Identifier le moment exact de mon éveil gay n’est pas simple—la plupart des personnes LGBTQ+ vivent plusieurs prises de conscience. Bien que je n’aie fait mon coming out qu’à la mi-vingtaine, en y repensant, les signes étaient là bien plus tôt. Mon obsession adolescente pour Tegan et Sara, tous les personnages de *The L Word* (surtout Shane), et Casey Novak dans *New York, unité spéciale* m’ont peu à peu révélé que mes sentiments envers les femmes n’étaient pas exactement hétéros. Mais aujourd’hui, dans ma fière trentaine queer, je réalise que les heures passées au collège à habiller des avatars de célébrités sur Stardoll étaient sans doute ce que j’ai fait de plus gay à l’époque.

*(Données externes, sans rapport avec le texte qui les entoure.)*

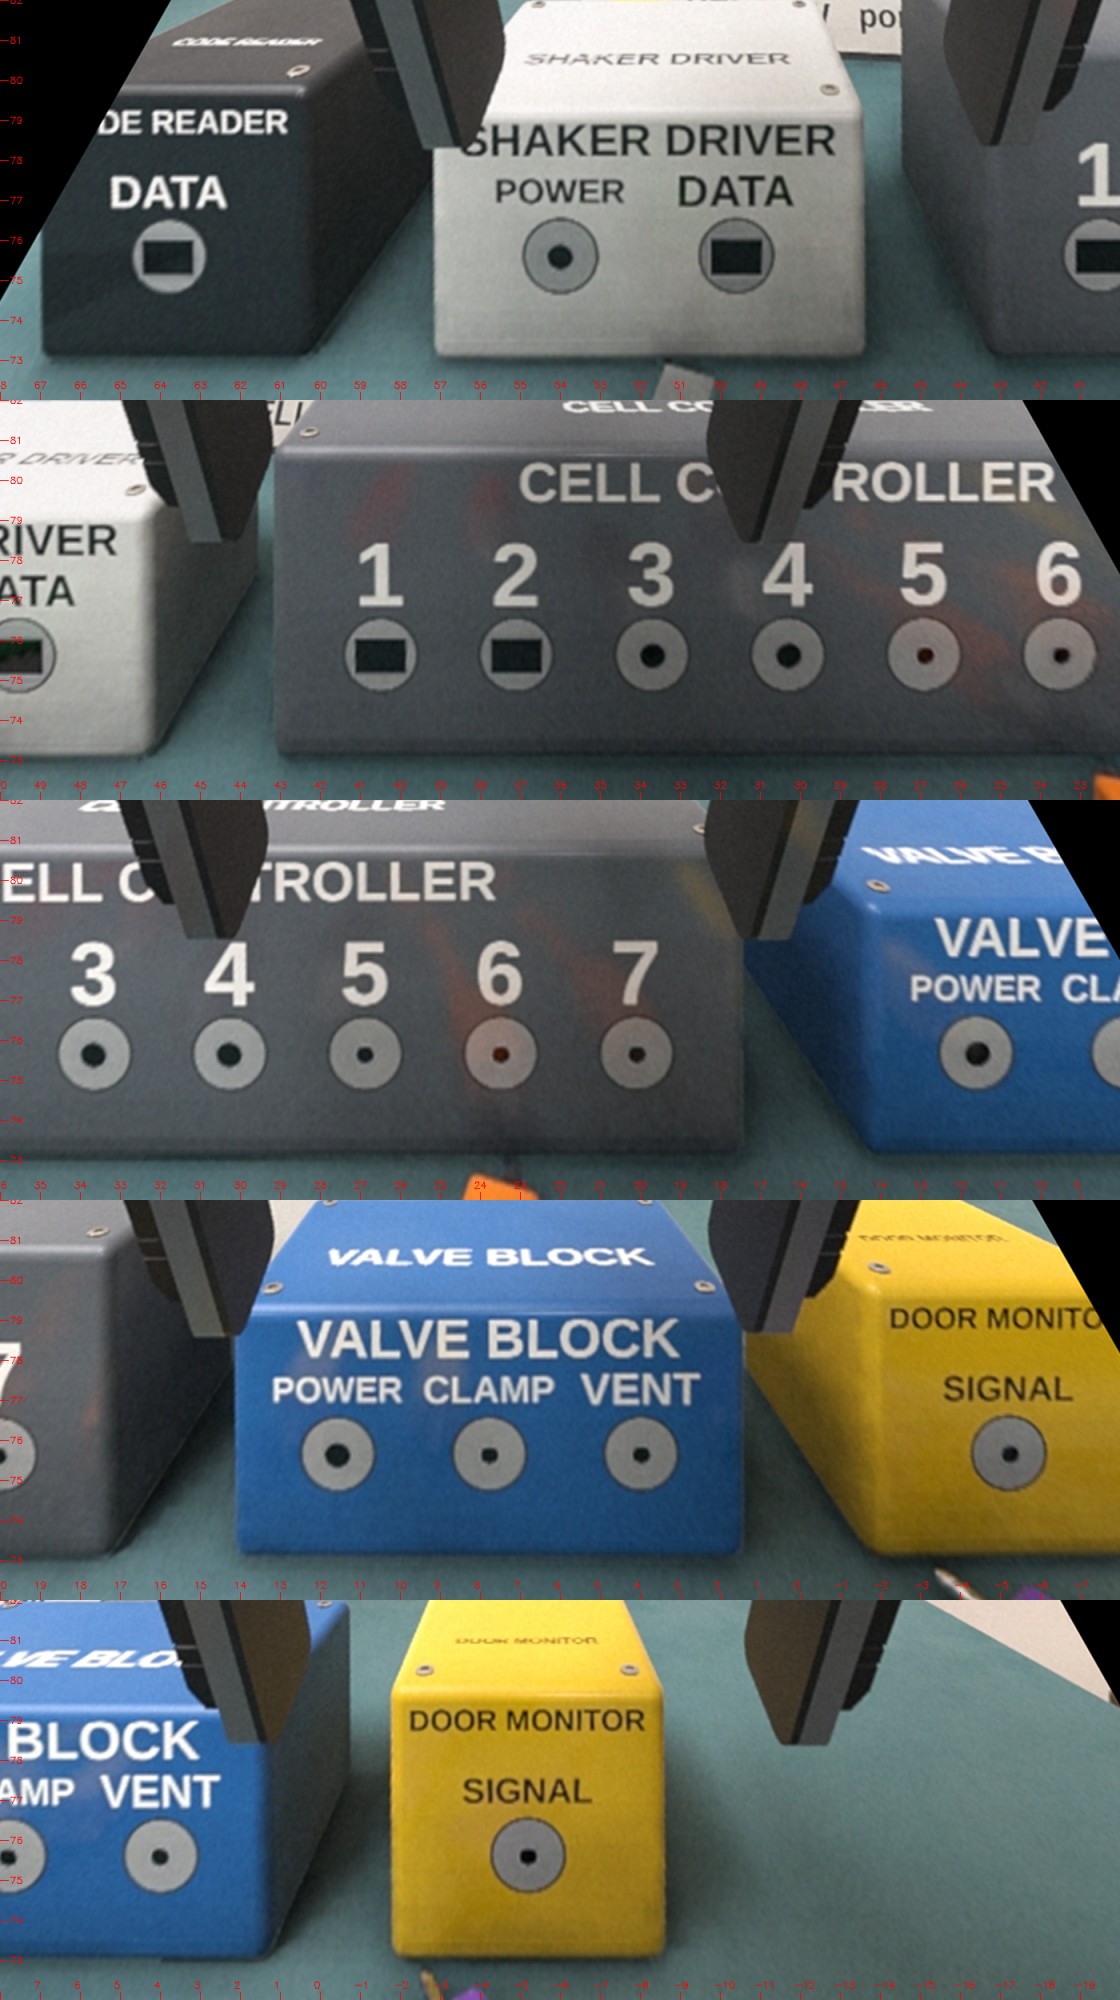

Je n’ai plus visité Stardoll depuis mes 13 ans (et maintenant, le site ne se charge même plus pour moi—mon adresse IP adulte m’aurait-elle trahie ?). À l’époque, c’était un terrain de jeu numérique rose où je perdais des heures à styliser des versions cartoon de Rachel Bilson, Paris Hilton, Lady Gaga et d’autres femmes glamour—toutes commençant commodément en sous-vêtements. Pour être claire, ce n’était pas aussi scandaleux que ça en a l’air. Le but était de les habiller, pas de fixer leurs sous-vêtements virtuels—même si mon moi préado encore dans le placard était parfaitement capable des deux.
Sur le moment, j’aurais farouchement nié toute sous-texture queer dans mon obsession pour Stardoll. Enfant solitaire et imaginative, ce que j’aimais par-dessus tout, c’était inventer des histoires élaborées pour les célébrités que je stylais. Si je les avais écrites, elles auraient pu compter comme mes premières fictions—comme Kate Winslet infiltrée en monitrice de plongée ou Lindsay Lohan devenue championne d’équitation (certaines tenues disponibles étaient bizarres, d’accord ?).
Certes, passer des heures à contempler des femmes cartoon à moitié habillées peut sembler un signe avant-coureur évident de mon coming out, mais pour moi, c’était plus une question de créativité que d’attraction. Comme le dit Ocean Vuong sur la façon dont la queerité nourrit l’imagination, ma version consistait à tisser des histoires pour me tenir compagnie. Stardoll m’offrait un espace sûr pour le faire, loin des enfants de mon âge qui m’auraient ridiculisée autant pour le jeu que pour mes pensées très gay à son sujet. (Soyons honnêtes—ils se seraient moqués de moi rien que pour y jouer, alors qu’eux sirotaient en cachette des Smirnoff Ice et embrassaient des garçons prénommés Trent.)
Aujourd’hui, à 31 ans, je ne sais pas si je serai un jour mère, mais si c’est le cas, j’espère que mon enfant passera ses années préado scotché à des sites inoffensifs comme Stardoll plutôt qu’à rouler des yeux quand je dirai : « Assez de TikTok pour aujourd’hui. » Dans un monde où tant de temps en ligne est performatif, j’espère juste que les enfants queer d’aujourd’hui ont leurs propres moyens d’explorer—que ce soit avec des poupées virtuelles ou quelque chose de totalement nouveau.